Hirut Yosef celebrates strong African women in ‘Chalom Yashan’ at Jewish Community Center In Atlanta

When Hirut Yosef was five years old, she left a mountain village of black Jews in Ethiopia and walked almost 485 miles to Sudan with her parents and 8 of her 12 siblings to escape famine during the Ethiopian Civil War.
“It took three weeks to walk the distance. We hid in the daytime and walked at night,” Yosef says. “I remember it from my angle at the time. Everything was tall and big and endless.”
“I remember we were sleeping in this abandoned house one night, and it was raining hard outside and there was a fly in the room. Everyone else was sleeping and I was lying awake.”
That journey would not be the last for the artist and fashion designer. Yosef’s family was one of the first to be relocated to Israel through Operation Moses — a covert mission conducted by the Israeli military and the CIA to evacuate Ethiopian Jews out of Sudan during the famine. Her three older brothers had gone ahead in 1983, and the rest of the family made the journey in 1984.
Her father and six siblings remain in Israel. (Her mother passed away when Yosef was 14 years old.) One sibling lives in Canada and three in Ethiopia. Yosef moved to Istanbul in 2005, where she designed shirts for Mavi, and left in 2013 to join her oldest sister in Atlanta.
It’s no wonder that Chalom Yashan — A Journey Back Home, her art exhibition at the Marcus Jewish Community Center through March 31, takes its title from the Hebrew word for “ancient dream.” The term reflects her own dream to find her home, roots and identity.
Home is a motif throughout most of Yosef’s work. There are drawings of houses incorporated into the embroidery-inspired geometric patterns in the paintings throughout the exhibit.
“It’s not only the physical home,” she explains. “Home is also in my search for an identity, because moving to Israel as a black girl was very traumatic.”
“I understood that I was different, because of the way that people treated me, but I didn’t understand why.

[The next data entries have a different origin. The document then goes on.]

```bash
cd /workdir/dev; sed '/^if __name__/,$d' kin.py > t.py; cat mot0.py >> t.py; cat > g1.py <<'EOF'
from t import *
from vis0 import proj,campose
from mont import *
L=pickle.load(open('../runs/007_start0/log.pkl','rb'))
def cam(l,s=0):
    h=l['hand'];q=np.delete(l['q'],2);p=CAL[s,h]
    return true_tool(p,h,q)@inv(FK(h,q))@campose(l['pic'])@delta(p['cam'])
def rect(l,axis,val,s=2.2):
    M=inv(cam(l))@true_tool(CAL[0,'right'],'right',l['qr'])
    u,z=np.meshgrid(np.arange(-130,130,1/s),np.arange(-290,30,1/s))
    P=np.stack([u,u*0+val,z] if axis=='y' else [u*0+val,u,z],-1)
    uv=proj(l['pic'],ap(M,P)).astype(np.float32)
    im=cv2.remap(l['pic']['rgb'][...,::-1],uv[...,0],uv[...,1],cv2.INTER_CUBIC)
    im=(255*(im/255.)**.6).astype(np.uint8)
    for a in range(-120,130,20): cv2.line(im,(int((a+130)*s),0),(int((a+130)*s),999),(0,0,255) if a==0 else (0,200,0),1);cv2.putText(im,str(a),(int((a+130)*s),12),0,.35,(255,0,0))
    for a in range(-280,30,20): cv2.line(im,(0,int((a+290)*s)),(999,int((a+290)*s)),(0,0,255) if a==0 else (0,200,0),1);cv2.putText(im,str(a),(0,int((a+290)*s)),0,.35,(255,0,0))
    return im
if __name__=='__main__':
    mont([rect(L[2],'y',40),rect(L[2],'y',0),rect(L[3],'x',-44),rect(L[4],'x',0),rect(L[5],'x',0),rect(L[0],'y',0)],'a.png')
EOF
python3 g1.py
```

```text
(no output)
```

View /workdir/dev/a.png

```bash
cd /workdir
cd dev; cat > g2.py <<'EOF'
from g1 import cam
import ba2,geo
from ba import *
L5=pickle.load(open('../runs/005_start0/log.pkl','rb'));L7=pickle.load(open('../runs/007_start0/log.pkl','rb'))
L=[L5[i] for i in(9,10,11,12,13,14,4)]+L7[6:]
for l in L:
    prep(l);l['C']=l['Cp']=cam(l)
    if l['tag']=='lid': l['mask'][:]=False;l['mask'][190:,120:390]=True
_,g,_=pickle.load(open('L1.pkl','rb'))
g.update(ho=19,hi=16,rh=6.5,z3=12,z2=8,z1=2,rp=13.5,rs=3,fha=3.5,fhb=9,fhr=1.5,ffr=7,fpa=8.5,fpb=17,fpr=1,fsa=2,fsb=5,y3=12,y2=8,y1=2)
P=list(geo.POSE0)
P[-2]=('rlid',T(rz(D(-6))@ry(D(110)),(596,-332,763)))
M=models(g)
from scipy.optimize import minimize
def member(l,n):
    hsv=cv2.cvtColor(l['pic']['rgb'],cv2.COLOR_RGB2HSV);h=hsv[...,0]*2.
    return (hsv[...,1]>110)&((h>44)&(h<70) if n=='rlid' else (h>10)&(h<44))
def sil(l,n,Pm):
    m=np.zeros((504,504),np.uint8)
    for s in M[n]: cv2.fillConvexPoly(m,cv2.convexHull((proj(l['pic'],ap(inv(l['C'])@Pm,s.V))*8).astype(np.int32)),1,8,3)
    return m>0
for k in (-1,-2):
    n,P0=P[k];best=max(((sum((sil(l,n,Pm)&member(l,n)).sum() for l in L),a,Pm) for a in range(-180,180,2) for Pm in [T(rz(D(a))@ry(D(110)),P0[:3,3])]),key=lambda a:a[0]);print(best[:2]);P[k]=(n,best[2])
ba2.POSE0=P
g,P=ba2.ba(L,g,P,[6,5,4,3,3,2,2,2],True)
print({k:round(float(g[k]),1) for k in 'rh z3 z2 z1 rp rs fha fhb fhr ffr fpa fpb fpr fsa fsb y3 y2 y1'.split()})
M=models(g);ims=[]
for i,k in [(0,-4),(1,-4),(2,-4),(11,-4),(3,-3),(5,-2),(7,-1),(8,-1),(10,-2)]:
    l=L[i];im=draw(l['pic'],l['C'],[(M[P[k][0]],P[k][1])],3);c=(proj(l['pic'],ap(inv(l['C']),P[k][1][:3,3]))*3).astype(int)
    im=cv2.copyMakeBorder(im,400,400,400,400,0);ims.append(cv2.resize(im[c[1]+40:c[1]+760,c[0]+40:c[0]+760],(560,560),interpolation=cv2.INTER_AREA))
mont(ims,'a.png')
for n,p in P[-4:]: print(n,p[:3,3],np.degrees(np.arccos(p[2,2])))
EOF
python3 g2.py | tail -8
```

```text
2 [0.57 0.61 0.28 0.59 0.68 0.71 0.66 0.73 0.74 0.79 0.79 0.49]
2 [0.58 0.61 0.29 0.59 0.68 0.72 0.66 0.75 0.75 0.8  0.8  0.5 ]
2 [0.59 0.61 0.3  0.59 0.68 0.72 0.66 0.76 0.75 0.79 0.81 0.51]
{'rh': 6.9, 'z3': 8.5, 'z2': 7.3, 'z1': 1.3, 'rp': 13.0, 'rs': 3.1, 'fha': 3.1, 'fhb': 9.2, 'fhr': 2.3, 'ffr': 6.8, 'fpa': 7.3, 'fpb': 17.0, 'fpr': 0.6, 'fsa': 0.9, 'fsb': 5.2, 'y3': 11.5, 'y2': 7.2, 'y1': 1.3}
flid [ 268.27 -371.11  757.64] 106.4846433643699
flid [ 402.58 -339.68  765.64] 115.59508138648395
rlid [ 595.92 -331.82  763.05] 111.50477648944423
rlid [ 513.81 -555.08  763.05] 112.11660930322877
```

Like many black girls, I dreamed of one day having blue eyes and blonde hair, because that is what was all around me.
“I didn’t take friends home when I was in school because I didn’t want them to hear music in Amharic [a Semitic language spoken in Ethiopia] or see that my mother was cooking different food.”
Her self-portrait, 1984, was inspired by her first day of kindergarten in Israel. She knew no Hebrew then, and she considers it one of the most difficult days of her childhood.
In 2002 before starting school at Israel’s Shenkar College of Engineering and Design, Yosef spent nearly two months with an older brother and sister in Ethiopia, rediscovering the place that had once been her home.
Her brother took her back to the house where they once lived. It was still standing and the cornfield was still in the backyard. Her former neighbors, whom she did not remember, were even there to greet her and expressed how much they missed her and her family.
The trip would help the artist connect the dots between her vague childhood memories. “My memories of my childhood in Ethiopia are of colors,” she says. “I remember the flowers in our backyard being bright pink and purple. The cornfield was a vibrant yellow. They are also the colors my mother used to weave baskets.”
Her mother and grandmother used neon threads of yellow, pink, purple, green, orange and blue to embroider patterns on fabric and bright colors in the baskets they wove.
In Chalom Yashan she paints the patterns of her mother’s baskets onto the canvases, and adds to them sketches of houses and the Star of David and photographs she has taken on nine annual trips to Ethiopia.
During that first visit, the siblings took a road trip, which, along with Nina Simone’s song “Four Women,” inspired her painting 4 women. As they were driving down a secluded road, Yosef saw a group of women dressed in colorful garments. They stopped and asked the women where they were going. The women said they were on their way to a wedding.
The contrast of the bright colors with the darkness of the secluded road made Yosef want to create a painting that shows “the connection of women supporting each other.” The pieces, all painted in 2014, are inspired by four influential women in Yosef’s life: her Nanye (mother), her Tatey (grandmother) and sisters Miruti and Mimi.
Yosef did not know what lay ahead when she decided to give up her design career in Istanbul and try her hand as an artist in Atlanta, but the women in her life and the women she observed on her trips to Ethiopia taught her to be “Eshet Chayil” — which is Hebrew for “a woman of valor,” and is based on the teachings in Proverbs 31:10–31.
“I give women a lot of power in my work,” Yosef said. “They are the queens of my life. My mother, grandmother and sisters deserve this.”